The highlight of the evening for me was definitely the fabulous Cantonese pianist Chen Jie's performance of the Yellow River Piano Concerto (1969-1970) originally composed in 1939 by Xian Xing-hai, and as re-arranged by the musicians of the Central Philharmonic Orchestra Yin Cheng-zong, Liu Zhuang, Chu Wang-hu, Sheng Li-hong, Shi Shu-cheng and Xu Fei-xing. The piece was originally written in Yen-An, the place where the Communists eventually settled down amongst the hills after the famous Long March which they undertook to escape being annihilated by the pursuing Nationalist armies.

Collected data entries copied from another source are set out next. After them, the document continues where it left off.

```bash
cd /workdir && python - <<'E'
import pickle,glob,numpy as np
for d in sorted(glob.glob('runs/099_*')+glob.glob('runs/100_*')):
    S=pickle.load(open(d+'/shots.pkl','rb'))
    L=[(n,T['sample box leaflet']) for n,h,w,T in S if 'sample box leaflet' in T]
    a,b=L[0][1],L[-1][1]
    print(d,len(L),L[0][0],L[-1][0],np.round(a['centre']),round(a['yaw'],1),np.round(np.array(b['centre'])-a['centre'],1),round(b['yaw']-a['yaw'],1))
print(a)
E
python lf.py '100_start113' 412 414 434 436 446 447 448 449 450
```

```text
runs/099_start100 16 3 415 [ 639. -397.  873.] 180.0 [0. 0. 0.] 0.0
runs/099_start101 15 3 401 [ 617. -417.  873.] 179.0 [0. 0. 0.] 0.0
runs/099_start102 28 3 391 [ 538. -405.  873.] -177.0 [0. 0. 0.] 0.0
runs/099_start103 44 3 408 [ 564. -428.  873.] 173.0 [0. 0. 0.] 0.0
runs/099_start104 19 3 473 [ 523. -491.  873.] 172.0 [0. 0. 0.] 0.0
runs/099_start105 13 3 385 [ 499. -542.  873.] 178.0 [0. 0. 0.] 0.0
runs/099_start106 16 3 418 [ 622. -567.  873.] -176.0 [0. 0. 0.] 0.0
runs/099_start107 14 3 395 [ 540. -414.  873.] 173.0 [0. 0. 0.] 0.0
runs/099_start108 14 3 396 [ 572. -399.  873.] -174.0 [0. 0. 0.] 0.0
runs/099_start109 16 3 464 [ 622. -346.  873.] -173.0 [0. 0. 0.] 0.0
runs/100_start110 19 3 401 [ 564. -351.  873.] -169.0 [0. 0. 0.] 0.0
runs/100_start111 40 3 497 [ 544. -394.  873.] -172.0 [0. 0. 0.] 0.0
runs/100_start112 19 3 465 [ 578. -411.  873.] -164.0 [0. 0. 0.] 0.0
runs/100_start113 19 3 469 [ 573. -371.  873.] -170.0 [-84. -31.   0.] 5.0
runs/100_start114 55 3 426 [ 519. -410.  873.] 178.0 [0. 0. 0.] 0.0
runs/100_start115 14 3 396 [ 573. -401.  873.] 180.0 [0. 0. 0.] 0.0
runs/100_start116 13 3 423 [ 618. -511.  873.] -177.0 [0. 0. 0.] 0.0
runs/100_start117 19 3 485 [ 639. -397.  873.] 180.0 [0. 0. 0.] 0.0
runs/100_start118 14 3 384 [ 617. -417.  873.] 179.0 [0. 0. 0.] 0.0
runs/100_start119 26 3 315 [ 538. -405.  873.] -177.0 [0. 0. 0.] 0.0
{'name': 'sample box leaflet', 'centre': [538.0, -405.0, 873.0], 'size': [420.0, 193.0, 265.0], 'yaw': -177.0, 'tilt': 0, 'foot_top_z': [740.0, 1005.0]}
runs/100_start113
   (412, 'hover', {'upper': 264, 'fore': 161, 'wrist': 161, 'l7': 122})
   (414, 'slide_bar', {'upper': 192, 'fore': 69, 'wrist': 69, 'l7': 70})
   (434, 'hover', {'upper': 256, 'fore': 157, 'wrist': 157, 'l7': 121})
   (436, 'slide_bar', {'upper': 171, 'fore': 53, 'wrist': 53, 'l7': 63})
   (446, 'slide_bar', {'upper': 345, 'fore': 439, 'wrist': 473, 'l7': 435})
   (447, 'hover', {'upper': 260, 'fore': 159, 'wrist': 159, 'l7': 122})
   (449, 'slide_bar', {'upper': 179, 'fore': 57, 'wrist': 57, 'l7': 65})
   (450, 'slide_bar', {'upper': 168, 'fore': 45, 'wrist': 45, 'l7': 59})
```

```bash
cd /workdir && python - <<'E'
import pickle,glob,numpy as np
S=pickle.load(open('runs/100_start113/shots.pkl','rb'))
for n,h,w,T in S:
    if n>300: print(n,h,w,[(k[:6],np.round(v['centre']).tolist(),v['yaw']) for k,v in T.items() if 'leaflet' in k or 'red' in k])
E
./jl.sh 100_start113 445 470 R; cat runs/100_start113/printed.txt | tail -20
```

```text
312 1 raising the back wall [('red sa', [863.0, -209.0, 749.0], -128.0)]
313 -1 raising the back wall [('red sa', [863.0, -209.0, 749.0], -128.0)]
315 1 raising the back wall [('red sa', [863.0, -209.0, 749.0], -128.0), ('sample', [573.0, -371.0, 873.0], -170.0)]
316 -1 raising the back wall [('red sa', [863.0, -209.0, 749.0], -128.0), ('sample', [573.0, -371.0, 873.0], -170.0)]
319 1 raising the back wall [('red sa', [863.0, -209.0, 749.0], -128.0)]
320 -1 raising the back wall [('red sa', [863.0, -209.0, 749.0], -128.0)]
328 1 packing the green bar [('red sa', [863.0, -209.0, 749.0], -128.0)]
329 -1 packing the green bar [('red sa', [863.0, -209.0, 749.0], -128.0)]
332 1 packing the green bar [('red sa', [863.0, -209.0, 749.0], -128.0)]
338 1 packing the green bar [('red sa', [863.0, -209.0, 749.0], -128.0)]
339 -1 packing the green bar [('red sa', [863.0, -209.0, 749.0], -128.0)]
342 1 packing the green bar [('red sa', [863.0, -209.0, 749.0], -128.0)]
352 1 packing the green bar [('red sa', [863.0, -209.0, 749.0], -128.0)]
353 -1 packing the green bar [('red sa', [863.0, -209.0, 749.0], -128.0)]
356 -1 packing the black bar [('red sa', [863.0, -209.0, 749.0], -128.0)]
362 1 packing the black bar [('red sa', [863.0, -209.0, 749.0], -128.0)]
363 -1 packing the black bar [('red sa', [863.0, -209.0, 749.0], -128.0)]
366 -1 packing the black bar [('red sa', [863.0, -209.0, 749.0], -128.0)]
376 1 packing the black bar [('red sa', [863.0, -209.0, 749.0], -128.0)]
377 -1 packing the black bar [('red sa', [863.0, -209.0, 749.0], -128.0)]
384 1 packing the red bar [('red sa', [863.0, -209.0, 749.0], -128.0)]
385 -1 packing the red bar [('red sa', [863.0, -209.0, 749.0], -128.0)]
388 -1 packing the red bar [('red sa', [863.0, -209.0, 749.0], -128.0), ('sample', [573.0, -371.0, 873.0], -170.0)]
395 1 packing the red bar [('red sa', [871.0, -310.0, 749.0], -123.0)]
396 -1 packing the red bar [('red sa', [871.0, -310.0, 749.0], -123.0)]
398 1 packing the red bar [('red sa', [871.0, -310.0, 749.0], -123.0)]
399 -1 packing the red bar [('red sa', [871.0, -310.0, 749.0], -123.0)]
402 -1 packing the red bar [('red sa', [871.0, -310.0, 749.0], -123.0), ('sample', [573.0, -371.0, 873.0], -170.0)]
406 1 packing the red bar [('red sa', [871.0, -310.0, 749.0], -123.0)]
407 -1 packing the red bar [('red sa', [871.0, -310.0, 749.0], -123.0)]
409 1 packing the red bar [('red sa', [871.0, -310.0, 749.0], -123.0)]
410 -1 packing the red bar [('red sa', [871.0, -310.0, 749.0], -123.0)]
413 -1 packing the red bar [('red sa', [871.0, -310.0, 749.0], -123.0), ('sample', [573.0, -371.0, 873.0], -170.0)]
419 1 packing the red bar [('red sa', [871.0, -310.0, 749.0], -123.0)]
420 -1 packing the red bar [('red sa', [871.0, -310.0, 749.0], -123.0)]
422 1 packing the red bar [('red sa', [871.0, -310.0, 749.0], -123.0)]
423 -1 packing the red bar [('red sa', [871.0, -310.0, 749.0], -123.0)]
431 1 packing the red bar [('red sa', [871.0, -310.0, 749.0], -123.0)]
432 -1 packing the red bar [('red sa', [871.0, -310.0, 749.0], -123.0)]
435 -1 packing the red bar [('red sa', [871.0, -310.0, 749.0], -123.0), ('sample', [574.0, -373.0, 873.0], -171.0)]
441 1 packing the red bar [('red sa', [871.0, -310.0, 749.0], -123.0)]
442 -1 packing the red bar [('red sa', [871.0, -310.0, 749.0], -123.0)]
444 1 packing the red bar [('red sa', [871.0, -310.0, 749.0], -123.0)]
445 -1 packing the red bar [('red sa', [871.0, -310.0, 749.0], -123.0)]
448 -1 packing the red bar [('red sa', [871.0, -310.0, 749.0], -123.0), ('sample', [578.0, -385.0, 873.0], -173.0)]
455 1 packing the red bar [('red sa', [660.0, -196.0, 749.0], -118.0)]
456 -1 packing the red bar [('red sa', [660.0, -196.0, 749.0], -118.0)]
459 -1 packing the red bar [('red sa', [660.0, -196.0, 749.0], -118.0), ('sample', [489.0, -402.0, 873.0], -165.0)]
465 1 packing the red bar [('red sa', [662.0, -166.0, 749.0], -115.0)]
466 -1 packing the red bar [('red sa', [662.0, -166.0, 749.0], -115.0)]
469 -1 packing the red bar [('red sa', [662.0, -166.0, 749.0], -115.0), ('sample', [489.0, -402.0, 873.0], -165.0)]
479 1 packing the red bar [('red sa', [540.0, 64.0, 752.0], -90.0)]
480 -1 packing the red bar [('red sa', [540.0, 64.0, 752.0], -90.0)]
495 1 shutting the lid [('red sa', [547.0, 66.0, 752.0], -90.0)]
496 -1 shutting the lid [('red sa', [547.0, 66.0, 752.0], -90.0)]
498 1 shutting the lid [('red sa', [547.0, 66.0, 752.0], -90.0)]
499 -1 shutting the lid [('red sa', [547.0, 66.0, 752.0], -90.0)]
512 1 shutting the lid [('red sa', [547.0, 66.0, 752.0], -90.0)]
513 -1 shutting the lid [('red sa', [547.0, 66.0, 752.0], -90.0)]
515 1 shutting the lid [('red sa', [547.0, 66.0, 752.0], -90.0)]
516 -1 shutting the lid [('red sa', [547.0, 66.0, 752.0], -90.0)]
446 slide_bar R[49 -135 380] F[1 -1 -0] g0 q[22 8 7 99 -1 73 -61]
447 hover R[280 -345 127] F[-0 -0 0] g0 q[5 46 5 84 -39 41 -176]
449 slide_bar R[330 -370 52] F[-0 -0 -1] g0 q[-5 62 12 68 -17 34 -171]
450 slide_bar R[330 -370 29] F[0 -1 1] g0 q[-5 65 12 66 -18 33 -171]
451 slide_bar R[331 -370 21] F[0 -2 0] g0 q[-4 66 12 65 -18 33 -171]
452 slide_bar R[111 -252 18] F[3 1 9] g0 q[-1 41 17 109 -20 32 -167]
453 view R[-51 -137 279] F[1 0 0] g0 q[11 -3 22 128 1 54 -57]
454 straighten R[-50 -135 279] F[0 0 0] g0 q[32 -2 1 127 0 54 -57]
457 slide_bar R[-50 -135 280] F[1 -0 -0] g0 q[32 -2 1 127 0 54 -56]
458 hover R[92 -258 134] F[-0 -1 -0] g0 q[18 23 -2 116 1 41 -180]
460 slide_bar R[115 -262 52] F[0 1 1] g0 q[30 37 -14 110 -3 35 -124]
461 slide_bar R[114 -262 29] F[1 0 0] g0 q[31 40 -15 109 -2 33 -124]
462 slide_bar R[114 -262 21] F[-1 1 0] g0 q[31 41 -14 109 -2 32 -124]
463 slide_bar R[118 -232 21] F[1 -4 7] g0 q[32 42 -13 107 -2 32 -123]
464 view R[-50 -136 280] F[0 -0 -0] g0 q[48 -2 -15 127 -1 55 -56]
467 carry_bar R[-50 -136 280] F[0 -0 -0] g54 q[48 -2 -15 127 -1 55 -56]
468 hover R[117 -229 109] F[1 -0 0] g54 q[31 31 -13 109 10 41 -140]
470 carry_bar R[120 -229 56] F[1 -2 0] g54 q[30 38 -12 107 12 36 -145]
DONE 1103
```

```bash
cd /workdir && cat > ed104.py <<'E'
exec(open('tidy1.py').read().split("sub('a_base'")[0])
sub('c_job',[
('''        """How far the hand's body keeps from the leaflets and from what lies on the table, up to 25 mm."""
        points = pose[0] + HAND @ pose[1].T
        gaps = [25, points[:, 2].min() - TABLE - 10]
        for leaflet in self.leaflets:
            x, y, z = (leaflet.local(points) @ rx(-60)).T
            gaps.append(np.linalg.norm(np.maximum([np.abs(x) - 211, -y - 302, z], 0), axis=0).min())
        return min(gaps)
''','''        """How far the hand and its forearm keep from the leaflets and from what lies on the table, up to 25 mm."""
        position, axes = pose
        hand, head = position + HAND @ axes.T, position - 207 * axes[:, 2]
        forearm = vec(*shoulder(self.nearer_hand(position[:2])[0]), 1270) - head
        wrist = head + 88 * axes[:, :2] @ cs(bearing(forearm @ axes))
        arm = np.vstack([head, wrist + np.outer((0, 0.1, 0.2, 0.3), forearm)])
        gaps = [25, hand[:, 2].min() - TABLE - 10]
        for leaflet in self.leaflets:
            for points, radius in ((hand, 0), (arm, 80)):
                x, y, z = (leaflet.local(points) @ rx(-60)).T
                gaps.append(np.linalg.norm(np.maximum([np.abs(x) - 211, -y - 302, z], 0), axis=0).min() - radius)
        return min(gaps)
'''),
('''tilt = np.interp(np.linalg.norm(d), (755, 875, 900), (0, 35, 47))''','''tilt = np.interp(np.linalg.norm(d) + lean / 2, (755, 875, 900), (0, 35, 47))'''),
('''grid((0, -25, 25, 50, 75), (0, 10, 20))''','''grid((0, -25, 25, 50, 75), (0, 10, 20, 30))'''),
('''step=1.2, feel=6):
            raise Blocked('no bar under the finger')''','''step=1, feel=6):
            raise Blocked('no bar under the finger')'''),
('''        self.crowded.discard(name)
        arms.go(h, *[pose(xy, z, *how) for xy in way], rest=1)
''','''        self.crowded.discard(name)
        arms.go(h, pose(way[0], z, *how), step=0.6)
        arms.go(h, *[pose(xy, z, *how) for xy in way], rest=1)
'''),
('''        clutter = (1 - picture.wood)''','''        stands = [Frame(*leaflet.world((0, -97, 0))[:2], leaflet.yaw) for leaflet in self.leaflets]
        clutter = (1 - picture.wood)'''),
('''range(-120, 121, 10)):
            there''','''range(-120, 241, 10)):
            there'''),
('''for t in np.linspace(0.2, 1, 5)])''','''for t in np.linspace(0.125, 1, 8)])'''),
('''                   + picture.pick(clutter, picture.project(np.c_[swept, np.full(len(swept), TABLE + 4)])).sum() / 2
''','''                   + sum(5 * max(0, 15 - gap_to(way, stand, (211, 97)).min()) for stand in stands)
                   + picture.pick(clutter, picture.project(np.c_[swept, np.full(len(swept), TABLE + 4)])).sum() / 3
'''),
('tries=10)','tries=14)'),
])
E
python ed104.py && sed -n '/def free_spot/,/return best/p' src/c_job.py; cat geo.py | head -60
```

The original melody was created as part of a Cantata by Xian who later re-arranged it for the orchestra and then was further re-arranged and adapted into a piano concerto by the above musicians in 4 sections: Prelude, the Song of the Yellow River Boatman, Ode to the Yellow River, The Yellow River in Anger and Defend the Yellow River. The basic themes  remained the same however. This must be one of the most familiar pieces heard by any hi fi lover. Chen appeared in a dramatic red bare back dress with an extremely long trailing shoulder shawl in gold which at one point the conductor stepped on whilst hurrying behind her in acknowledging the audience's applause. What delighted me most was the way she played. Not only does she have power in her hands. She has a most feminine touch in the soft passages, reminding me at times of the play of Joao Maria Pires but not her flow but then we don't want everyone to play the same way! I told my friends that she is my surprise find of the year, a female version of Lang Lang. I meant it not as a denigration of her as a musician. She definitely has a playing style of her own, less flambuoyant than that of Lang Lang perhaps and slightly more restrained but without a doubt more feminine. But at the same time, the way she handles the contrasts between the strong notes and the soft notes and the almost mercurial swiftness with which she can switch from one to the other is to me very Lang Lang. I love her playing style. She received thunderous applauses. She was apparently quite happy too and played an encore Silver Moon on a Calm Lake 銀月平湖 (?) a much lighter and very romantic piece. She played impeccably.


The final programme of the evening was Dvorak's New World Symphony in E minor. This is another very popular piece written during his trip to America in 1893 and needs little introduction. The HKPO under Liu Jia gave an excellent performance, conveying fully its subtler beauty as well as the feeling of broad and endless vistas of the new continent, and the grandeur and openness of its landscape and the quiet and at times the sustained power of Nature as well as various themes taken from folk tales of the blacks and Red Indian (the Hiawatha theme) in pentatonic scale, as well as themes reminiscent of his own native Bohemia by its very synchronized sound under the baton of its Chinese conductor. We know of course that Dvorak is a great collector of folk melodies and hence his interest in the American folk tradition. The concert left me a very happy man indeed! The HKPO did it again! Even as I am writing, the "partials" of Saturday's sounds are still reveberating in my mind's "ears".